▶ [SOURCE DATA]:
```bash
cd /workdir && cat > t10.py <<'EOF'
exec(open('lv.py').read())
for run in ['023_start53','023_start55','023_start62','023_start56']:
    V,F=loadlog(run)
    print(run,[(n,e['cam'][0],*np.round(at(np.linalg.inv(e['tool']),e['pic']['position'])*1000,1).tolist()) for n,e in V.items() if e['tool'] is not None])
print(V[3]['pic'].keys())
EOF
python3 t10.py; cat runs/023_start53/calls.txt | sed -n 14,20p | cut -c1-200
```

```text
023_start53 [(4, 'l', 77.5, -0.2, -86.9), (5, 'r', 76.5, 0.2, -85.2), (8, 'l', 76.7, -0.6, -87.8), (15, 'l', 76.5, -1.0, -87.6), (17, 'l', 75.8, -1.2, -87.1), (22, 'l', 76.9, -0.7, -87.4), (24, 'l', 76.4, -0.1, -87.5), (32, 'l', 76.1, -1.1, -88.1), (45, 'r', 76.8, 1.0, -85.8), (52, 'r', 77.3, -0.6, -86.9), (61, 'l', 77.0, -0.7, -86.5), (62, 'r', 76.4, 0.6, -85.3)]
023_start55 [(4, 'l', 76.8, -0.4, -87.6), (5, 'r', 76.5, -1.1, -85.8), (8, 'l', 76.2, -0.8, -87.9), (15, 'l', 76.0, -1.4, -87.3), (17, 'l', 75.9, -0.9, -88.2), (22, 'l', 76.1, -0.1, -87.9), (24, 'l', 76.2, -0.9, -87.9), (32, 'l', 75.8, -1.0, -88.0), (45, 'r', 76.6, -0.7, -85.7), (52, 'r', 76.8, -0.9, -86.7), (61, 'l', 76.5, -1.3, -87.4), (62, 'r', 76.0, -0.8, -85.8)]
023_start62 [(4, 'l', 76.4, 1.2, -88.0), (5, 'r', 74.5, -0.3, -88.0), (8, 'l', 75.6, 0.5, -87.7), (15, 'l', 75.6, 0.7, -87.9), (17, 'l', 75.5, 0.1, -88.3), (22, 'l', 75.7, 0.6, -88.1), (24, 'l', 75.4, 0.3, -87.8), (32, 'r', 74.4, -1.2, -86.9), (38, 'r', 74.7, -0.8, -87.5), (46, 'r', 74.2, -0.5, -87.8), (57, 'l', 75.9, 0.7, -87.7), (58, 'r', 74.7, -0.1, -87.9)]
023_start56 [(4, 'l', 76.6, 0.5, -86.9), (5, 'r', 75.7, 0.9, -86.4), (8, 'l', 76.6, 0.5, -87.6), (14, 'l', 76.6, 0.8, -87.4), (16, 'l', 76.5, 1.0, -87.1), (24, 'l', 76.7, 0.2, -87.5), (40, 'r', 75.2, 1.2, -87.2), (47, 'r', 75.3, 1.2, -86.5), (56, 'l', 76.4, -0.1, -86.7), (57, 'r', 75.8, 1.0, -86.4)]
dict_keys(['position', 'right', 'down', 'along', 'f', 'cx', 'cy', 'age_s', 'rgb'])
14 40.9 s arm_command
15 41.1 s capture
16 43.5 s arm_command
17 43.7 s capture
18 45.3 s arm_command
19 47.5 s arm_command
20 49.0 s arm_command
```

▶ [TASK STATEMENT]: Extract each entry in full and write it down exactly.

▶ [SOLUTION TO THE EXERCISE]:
```bash
cd /workdir && cat > t10.py <<'EOF'
exec(open('lv.py').read())
for run in ['023_start53','023_start55','023_start62','023_start56']:
    V,F=loadlog(run)
    print(run,[(n,e['cam'][0],*np.round(at(np.linalg.inv(e['tool']),e['pic']['position'])*1000,1).tolist()) for n,e in V.items() if e['tool'] is not None])
print(V[3]['pic'].keys())
EOF
python3 t10.py; cat runs/023_start53/calls.txt | sed -n 14,20p | cut -c1-200
```

```text
023_start53 [(4, 'l', 77.5, -0.2, -86.9), (5, 'r', 76.5, 0.2, -85.2), (8, 'l', 76.7, -0.6, -87.8), (15, 'l', 76.5, -1.0, -87.6), (17, 'l', 75.8, -1.2, -87.1), (22, 'l', 76.9, -0.7, -87.4), (24, 'l', 76.4, -0.1, -87.5), (32, 'l', 76.1, -1.1, -88.1), (45, 'r', 76.8, 1.0, -85.8), (52, 'r', 77.3, -0.6, -86.9), (61, 'l', 77.0, -0.7, -86.5), (62, 'r', 76.4, 0.6, -85.3)]
023_start55 [(4, 'l', 76.8, -0.4, -87.6), (5, 'r', 76.5, -1.1, -85.8), (8, 'l', 76.2, -0.8, -87.9), (15, 'l', 76.0, -1.4, -87.3), (17, 'l', 75.9, -0.9, -88.2), (22, 'l', 76.1, -0.1, -87.9), (24, 'l', 76.2, -0.9, -87.9), (32, 'l', 75.8, -1.0, -88.0), (45, 'r', 76.6, -0.7, -85.7), (52, 'r', 76.8, -0.9, -86.7), (61, 'l', 76.5, -1.3, -87.4), (62, 'r', 76.0, -0.8, -85.8)]
023_start62 [(4, 'l', 76.4, 1.2, -88.0), (5, 'r', 74.5, -0.3, -88.0), (8, 'l', 75.6, 0.5, -87.7), (15, 'l', 75.6, 0.7, -87.9), (17, 'l', 75.5, 0.1, -88.3), (22, 'l', 75.7, 0.6, -88.1), (24, 'l', 75.4, 0.3, -87.8), (32, 'r', 74.4, -1.2, -86.9), (38, 'r', 74.7, -0.8, -87.5), (46, 'r', 74.2, -0.5, -87.8), (57, 'l', 75.9, 0.7, -87.7), (58, 'r', 74.7, -0.1, -87.9)]
023_start56 [(4, 'l', 76.6, 0.5, -86.9), (5, 'r', 75.7, 0.9, -86.4), (8, 'l', 76.6, 0.5, -87.6), (14, 'l', 76.6, 0.8, -87.4), (16, 'l', 76.5, 1.0, -87.1), (24, 'l', 76.7, 0.2, -87.5), (40, 'r', 75.2, 1.2, -87.2), (47, 'r', 75.3, 1.2, -86.5), (56, 'l', 76.4, -0.1, -86.7), (57, 'r', 75.8, 1.0, -86.4)]
dict_keys(['position', 'right', 'down', 'along', 'f', 'cx', 'cy', 'age_s', 'rgb'])
14 40.9 s arm_command
15 41.1 s capture
16 43.5 s arm_command
17 43.7 s capture
18 45.3 s arm_command
19 47.5 s arm_command
20 49.0 s arm_command
```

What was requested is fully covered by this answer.